Verkle State Migration Discussion

Aug 10, 2023

Introduction

On a recent Verkle Implementers Call, we discussed a potential alternative strategy for migrating state from the Merkle Patricia Tree (MPT) to Verkle. The purpose of this document is to aid the discussion by providing an overview of the two proposals now being discussed, their shared characteristics, and (most importantly) the pros/cons of the unique aspects of each approach.

Proposal 1: “Read-only Merkle Tree” (approach currently being implemented)
Proposal 2: “Writeable Merkle Tree” (approach discussed on the most recent call)

Prior to going through the pros/cons of each approach, let’s start with what the two approaches have in common.

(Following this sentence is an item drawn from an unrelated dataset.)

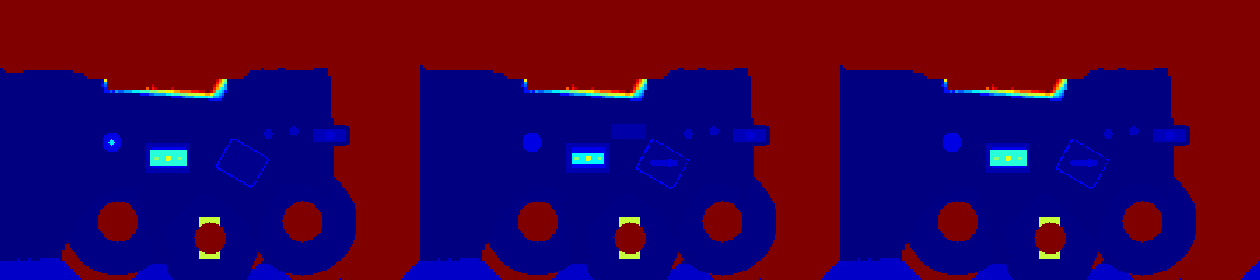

Shared characteristics of the two proposals

Two sets of trees: (1) the base set and (2) the overlay set. The base set contains an account tree and all the storage trees (Merkle), while the overlay set consists of a single Verkle tree that is initially empty.
During the “Sweeping Phase”: for each block, a set number of leaves are migrated from MPT to Verkle. After writing to Verkle, the data is deleted from MPT. This keeps disk space requirements low.

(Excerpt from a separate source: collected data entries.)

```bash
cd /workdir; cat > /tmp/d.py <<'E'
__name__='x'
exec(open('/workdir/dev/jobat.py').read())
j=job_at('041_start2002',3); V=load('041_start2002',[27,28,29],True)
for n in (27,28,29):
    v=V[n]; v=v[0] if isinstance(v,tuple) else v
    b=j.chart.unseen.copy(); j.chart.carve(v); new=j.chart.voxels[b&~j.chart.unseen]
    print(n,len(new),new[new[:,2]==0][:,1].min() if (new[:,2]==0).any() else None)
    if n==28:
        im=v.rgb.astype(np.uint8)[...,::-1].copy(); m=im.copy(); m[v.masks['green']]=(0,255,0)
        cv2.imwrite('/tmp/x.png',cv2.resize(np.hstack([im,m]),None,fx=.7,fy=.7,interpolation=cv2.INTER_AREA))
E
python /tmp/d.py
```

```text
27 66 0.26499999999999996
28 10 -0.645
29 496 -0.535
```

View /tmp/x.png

Proposal #1: Merkle Tree is read-only

For more details, see this writeup from Pari and Guillaume, and this EthCC talk from Guillaume

Summary

The base MPT is read-only. Any writes end up in the overlay Verkle tree.
On lookups, you read from Verkle first. If not in Verkle, then read from MPT. If we had to read from MPT, we migrate this data to VKT so further reads will succeed in VKT.

Pros of this approach

Sync:
- The advantage of this approach is the simplicity of its sync:
  - All new stuff is Verkle sync and all old stuff is snap sync
  - The base tree is downloaded using snap sync
  - Healing of the overlay tree is done from the block witness
  - Since the base tree is read-only, snap sync will download up-to-date data and the healing phase is unnecessary.
Reorgs:
- Reorgs of the Merkle tree are relatively easy since the tree is read-only. Verkle tree uses the regular method to deal with reorgs.
Small blocks:
- The proofs packaged in blocks are Verkle only, and therefore much smaller.

Cons of this approach

Unfair/invalid gas cost during the transition:
- Gas cost discrepancy between Verkle and MPT mean that either the gas cost is taken as the sum of two reads (which is potentially unfair) or just ignored (which might be an attack vector)

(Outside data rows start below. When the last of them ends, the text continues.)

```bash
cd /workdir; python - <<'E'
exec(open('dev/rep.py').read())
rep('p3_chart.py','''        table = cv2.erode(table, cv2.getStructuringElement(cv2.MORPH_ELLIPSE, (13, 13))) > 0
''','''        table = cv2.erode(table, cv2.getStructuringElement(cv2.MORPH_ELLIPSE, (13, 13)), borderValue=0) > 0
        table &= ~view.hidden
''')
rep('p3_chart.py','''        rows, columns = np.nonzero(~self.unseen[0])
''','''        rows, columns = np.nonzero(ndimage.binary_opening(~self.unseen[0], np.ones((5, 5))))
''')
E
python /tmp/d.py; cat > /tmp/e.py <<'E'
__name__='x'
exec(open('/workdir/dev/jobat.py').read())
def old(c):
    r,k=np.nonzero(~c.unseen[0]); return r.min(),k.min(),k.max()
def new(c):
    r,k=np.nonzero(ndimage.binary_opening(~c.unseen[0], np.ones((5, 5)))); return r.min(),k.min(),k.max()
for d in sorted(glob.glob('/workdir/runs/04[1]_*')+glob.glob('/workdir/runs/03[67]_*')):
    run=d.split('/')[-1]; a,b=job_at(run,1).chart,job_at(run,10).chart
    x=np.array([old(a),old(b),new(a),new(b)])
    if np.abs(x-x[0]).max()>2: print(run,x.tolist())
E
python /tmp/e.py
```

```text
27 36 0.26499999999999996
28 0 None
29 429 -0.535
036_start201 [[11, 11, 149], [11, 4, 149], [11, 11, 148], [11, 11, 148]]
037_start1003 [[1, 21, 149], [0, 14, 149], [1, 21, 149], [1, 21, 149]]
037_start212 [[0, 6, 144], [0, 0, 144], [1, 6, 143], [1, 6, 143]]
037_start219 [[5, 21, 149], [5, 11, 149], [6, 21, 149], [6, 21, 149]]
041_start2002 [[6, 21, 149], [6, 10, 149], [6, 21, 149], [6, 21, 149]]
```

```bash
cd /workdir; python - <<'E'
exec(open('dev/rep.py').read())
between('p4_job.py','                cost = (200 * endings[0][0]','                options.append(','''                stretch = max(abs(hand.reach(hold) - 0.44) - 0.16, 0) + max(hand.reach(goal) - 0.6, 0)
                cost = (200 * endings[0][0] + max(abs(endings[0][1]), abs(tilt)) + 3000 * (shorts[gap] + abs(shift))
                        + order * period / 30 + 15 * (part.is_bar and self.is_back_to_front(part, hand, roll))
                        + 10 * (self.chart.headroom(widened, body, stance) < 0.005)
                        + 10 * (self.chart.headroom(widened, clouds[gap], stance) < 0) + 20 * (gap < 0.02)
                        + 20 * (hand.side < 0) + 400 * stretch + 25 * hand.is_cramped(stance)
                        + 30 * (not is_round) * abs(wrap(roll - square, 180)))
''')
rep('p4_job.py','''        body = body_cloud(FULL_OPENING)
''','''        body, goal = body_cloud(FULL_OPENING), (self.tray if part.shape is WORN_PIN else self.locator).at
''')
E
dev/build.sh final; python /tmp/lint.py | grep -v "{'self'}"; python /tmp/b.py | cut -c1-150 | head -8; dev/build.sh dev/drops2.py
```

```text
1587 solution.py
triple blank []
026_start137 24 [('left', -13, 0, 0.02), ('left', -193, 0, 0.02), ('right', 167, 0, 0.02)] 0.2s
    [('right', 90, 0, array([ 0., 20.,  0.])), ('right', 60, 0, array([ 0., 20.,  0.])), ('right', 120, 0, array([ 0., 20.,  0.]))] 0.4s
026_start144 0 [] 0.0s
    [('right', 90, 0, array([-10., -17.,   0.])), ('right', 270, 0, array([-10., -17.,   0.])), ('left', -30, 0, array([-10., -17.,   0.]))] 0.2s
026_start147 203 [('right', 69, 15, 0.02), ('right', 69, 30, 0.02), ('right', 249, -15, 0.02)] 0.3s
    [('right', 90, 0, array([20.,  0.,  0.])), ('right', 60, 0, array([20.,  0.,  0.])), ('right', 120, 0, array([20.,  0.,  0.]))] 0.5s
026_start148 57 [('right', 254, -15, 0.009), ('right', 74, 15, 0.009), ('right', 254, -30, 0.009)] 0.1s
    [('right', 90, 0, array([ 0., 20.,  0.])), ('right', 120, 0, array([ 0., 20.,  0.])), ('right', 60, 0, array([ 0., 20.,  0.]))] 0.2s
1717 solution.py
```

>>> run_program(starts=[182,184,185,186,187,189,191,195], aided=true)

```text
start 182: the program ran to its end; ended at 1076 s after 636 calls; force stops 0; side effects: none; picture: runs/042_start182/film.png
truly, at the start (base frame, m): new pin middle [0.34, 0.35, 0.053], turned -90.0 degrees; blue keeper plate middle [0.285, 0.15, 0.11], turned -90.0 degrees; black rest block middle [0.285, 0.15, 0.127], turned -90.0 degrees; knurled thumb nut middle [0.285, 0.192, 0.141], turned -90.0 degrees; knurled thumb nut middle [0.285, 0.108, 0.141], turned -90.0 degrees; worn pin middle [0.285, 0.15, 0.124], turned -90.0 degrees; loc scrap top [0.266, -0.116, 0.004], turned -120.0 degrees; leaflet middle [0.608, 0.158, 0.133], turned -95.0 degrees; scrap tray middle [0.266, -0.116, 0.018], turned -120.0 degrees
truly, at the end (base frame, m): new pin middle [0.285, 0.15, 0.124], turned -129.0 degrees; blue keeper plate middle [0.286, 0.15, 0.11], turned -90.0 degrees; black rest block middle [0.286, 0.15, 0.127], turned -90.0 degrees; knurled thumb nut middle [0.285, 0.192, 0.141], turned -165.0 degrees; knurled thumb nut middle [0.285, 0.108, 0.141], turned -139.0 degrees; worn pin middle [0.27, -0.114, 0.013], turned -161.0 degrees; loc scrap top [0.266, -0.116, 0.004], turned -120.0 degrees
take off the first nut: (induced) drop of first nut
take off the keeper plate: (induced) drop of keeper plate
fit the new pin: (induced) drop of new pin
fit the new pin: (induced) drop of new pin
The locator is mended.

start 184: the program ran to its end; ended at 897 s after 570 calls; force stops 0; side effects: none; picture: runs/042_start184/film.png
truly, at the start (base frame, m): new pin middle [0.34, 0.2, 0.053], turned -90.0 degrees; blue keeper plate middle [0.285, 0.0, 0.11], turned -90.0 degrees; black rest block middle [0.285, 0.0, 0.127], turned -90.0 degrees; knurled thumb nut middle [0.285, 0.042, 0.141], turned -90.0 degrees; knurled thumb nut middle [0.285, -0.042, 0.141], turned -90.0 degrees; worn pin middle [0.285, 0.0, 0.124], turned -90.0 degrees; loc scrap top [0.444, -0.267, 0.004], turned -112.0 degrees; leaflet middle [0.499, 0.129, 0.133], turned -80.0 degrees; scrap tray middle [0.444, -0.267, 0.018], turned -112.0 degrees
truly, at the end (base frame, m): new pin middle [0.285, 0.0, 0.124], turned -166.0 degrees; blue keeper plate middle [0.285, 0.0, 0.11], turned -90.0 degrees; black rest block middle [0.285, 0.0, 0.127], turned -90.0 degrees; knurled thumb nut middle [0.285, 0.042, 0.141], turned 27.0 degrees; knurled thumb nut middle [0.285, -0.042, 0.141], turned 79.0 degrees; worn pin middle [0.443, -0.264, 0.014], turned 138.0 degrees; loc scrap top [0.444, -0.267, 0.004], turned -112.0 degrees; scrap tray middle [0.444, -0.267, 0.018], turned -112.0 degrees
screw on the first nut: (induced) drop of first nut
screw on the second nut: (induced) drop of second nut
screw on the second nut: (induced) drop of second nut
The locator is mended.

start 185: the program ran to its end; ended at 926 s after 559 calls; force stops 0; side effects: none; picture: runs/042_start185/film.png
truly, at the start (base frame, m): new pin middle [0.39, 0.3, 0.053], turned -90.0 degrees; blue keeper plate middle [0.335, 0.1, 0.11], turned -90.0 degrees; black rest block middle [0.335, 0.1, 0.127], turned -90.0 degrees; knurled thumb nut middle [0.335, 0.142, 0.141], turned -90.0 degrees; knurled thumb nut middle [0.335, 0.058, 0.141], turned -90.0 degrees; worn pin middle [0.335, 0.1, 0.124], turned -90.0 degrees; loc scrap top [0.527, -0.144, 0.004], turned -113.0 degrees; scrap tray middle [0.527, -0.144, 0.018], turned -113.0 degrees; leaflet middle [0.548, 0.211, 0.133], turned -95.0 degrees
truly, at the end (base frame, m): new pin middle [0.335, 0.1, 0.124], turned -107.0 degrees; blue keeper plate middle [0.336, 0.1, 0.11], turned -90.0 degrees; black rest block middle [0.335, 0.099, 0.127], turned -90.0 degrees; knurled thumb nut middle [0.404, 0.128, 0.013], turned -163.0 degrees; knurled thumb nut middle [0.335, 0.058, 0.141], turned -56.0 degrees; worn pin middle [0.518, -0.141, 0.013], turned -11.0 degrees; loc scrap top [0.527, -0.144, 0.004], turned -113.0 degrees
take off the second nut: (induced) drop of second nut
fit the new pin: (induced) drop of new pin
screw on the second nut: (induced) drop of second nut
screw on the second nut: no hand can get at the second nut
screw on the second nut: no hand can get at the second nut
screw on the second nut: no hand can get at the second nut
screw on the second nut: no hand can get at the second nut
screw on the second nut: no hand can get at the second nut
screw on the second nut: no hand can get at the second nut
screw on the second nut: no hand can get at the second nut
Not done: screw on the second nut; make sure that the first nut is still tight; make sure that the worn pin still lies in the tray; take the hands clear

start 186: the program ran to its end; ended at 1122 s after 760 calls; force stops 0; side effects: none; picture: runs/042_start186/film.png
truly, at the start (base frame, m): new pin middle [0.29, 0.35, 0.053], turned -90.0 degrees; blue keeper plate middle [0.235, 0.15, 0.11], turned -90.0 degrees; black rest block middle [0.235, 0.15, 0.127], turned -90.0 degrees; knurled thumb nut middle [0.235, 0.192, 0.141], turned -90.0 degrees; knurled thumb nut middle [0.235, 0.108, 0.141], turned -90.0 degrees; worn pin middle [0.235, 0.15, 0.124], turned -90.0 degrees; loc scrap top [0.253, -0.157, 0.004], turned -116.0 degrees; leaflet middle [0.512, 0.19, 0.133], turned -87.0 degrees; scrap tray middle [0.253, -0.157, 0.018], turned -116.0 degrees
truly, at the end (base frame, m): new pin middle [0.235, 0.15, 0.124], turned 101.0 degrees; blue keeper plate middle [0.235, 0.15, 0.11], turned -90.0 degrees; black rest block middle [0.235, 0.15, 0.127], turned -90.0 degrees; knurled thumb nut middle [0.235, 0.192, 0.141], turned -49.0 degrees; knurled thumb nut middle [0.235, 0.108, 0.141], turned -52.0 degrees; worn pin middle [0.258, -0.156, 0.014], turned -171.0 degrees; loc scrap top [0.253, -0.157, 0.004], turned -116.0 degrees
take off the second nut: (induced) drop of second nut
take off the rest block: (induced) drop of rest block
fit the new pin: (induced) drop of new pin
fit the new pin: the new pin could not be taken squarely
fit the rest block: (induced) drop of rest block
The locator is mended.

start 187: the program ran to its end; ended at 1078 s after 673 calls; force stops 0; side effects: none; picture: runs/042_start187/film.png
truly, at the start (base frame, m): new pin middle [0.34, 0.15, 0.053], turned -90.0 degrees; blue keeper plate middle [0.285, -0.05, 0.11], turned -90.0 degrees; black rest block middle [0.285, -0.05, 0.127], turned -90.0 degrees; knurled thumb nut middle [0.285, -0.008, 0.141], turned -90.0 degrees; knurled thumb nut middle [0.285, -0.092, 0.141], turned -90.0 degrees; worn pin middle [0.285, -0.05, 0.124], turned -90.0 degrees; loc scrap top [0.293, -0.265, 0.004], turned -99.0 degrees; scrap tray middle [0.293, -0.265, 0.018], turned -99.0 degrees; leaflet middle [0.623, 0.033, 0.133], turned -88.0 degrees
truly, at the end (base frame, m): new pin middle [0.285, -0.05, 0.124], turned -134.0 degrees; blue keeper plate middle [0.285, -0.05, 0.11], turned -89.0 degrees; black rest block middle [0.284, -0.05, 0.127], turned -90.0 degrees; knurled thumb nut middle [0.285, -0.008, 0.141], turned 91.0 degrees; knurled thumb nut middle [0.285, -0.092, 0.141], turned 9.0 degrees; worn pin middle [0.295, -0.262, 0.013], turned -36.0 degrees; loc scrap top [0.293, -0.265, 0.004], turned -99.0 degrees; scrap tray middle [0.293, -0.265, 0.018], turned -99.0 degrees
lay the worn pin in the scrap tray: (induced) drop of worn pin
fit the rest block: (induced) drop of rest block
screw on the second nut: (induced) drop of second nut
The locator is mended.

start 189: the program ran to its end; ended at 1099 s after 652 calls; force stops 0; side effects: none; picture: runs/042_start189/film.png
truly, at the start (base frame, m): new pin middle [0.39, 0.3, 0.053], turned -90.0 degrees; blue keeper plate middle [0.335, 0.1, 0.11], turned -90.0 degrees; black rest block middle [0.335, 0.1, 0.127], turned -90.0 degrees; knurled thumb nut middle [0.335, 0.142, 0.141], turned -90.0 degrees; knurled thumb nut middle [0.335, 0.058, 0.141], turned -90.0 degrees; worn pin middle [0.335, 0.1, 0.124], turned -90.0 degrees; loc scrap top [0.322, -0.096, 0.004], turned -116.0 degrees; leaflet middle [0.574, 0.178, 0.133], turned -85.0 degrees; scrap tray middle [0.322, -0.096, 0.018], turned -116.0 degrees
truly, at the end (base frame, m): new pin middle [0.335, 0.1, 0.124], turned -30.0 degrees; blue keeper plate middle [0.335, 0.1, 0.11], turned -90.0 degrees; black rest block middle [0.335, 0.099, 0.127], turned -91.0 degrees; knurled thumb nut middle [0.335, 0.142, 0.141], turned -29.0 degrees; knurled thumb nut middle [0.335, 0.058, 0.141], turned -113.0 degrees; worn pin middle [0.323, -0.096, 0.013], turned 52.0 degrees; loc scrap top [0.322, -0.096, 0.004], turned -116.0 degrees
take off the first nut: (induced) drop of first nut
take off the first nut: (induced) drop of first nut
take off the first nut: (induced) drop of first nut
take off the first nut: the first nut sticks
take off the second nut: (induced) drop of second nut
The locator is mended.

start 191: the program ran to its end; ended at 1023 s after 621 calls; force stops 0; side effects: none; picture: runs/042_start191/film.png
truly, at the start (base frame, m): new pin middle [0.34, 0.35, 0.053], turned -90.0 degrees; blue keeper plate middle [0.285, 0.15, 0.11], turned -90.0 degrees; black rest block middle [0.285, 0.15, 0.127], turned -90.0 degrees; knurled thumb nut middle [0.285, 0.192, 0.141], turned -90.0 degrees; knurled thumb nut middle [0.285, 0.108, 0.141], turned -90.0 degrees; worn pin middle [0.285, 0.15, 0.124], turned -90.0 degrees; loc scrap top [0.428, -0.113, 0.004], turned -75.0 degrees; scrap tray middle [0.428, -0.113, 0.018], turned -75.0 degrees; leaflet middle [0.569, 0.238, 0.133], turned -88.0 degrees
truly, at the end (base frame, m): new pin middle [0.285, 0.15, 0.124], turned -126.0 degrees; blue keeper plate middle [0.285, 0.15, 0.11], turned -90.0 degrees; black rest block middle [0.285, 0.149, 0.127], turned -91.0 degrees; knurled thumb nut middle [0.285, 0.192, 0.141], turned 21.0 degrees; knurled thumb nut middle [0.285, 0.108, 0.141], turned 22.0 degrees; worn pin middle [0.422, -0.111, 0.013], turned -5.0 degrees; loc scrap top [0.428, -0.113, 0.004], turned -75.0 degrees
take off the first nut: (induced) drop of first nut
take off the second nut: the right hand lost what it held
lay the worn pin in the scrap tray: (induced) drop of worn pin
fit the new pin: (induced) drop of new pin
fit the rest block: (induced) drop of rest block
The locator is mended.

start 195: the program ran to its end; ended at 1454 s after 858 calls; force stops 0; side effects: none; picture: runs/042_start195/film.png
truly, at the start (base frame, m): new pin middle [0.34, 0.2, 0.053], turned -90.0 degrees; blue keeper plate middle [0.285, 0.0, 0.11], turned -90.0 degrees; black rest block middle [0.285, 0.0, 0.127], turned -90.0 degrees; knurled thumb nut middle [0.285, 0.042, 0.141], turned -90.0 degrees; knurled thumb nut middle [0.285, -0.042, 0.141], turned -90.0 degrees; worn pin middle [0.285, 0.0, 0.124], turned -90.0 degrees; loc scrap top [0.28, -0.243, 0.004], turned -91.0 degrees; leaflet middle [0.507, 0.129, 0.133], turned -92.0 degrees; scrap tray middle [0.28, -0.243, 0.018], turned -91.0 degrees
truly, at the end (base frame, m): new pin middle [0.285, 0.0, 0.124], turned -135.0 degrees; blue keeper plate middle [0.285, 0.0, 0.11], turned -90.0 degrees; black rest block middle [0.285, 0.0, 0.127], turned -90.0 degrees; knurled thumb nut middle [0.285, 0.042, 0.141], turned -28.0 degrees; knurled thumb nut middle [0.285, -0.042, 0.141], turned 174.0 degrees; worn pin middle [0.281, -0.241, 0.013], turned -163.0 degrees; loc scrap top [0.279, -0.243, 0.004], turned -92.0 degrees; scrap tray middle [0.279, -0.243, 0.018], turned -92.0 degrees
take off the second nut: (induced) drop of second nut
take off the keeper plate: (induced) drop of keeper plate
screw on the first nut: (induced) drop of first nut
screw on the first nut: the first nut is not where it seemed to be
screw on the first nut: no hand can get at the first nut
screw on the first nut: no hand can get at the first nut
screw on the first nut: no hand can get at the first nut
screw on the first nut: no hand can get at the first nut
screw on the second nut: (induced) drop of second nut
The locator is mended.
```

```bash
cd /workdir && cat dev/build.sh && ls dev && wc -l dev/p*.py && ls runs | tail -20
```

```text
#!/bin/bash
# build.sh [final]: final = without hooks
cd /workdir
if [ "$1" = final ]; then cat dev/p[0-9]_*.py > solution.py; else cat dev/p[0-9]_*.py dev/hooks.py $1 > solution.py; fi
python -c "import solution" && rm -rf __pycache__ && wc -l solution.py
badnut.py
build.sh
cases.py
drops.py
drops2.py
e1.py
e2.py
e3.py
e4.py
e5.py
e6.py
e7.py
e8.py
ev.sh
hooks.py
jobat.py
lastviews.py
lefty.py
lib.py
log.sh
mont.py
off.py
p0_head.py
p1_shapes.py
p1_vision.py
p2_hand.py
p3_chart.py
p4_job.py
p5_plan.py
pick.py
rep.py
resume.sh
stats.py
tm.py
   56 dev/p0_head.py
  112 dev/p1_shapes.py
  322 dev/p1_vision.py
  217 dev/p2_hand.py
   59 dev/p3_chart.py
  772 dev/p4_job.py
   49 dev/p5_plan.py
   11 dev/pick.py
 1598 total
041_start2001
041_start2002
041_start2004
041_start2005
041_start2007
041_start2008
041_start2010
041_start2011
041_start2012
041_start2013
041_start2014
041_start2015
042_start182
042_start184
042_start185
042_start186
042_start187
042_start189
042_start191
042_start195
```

Proposal #2: Writeable Merkle Tree

Summary

Depending on the location of the read/writes with regards to the location of the sweep iterator, read/writes either end up in the MPT or the Verkle tree.
On lookups, the head of the iterator performing the sweep determines which one of the overlay or base tree will be read/written.

Pros of this approach

Gas cost during the transition:
- Only one tree at most is read/written to, so there is no “overcharging” gas for reading.

Cons of this approach

Sync becomes much more complicated
- Two concurrent syncs: MPT and Verkle tree
- The healing phase for the MPT continues beyond the fork
- The question of packaging Merkle proofs in blocks arises, which will lead to very large blocks.
Reorgs:
- Two trees have to be reorged instead of one. This is not a huge disadvantage compared to the other method, since the same must happen in case of a reorg through the fork.
Consensus:
- Because the MPT is updated, the block needs to have two headers, or two half-headers.

Conclusion

The decision on this boils down to choosing between a simpler sync (Proposal #1) or a more clear gas model (Proposal #2). The idea behind Proposal #2 has previously been suggested for binary trees, but was judged too complex with regards to to sync, leading to the simplified “current” proposal. Identifying which of these problems has the most viable solution will likely sway the decision in favor of either method.